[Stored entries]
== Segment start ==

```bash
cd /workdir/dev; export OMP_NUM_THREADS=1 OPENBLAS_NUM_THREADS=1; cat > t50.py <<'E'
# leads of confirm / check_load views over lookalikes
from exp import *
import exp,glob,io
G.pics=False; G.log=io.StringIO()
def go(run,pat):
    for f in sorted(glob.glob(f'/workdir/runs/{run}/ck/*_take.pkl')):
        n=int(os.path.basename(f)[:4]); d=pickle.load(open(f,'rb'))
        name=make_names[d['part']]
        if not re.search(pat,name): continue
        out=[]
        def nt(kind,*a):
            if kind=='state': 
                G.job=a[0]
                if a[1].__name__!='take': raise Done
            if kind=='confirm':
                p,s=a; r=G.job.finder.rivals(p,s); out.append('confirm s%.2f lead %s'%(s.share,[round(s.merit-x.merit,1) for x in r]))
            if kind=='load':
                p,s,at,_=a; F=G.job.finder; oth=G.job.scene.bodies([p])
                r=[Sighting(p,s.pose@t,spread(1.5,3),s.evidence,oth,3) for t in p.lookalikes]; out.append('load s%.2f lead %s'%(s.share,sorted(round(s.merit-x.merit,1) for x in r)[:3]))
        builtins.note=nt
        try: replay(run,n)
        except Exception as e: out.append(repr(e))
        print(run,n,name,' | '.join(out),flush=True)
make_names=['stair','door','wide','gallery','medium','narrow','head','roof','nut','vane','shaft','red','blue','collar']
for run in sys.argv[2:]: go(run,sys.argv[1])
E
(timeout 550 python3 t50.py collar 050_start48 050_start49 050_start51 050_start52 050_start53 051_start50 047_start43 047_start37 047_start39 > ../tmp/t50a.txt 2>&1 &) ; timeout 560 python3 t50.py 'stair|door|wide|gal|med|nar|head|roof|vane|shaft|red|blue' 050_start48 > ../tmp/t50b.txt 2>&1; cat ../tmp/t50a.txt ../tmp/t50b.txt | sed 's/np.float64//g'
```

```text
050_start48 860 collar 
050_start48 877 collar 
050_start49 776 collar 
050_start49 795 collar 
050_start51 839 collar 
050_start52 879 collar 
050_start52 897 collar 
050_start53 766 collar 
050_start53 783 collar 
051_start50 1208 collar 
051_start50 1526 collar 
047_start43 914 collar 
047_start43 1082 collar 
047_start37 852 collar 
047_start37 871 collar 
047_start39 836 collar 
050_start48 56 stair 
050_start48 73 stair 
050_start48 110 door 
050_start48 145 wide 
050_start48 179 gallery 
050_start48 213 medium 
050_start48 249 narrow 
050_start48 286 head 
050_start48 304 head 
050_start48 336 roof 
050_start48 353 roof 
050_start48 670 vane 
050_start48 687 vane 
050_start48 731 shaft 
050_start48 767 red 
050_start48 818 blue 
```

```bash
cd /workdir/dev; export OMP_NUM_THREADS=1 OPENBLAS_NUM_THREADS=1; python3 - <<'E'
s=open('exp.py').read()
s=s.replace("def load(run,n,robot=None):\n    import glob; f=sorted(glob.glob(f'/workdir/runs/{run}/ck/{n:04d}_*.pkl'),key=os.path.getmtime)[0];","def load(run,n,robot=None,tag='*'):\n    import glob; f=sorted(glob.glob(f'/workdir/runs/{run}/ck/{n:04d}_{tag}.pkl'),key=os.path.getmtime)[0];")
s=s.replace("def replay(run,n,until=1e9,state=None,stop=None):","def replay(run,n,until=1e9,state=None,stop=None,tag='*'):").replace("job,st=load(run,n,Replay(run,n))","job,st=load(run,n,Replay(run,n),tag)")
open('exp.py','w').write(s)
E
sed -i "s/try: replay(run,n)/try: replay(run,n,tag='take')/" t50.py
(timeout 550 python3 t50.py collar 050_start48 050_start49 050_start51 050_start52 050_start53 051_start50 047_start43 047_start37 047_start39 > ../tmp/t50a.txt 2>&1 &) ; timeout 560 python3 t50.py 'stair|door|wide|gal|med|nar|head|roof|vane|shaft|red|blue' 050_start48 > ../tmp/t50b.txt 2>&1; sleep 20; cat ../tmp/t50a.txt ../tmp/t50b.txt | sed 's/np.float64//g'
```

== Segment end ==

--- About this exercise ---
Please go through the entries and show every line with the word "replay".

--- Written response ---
        try: replay(run,n)
s=s.replace("def replay(run,n,until=1e9,state=None,stop=None):","def replay(run,n,until=1e9,state=None,stop=None,tag='*'):").replace("job,st=load(run,n,Replay(run,n))","job,st=load(run,n,Replay(run,n),tag)")
sed -i "s/try: replay(run,n)/try: replay(run,n,tag='take')/" t50.py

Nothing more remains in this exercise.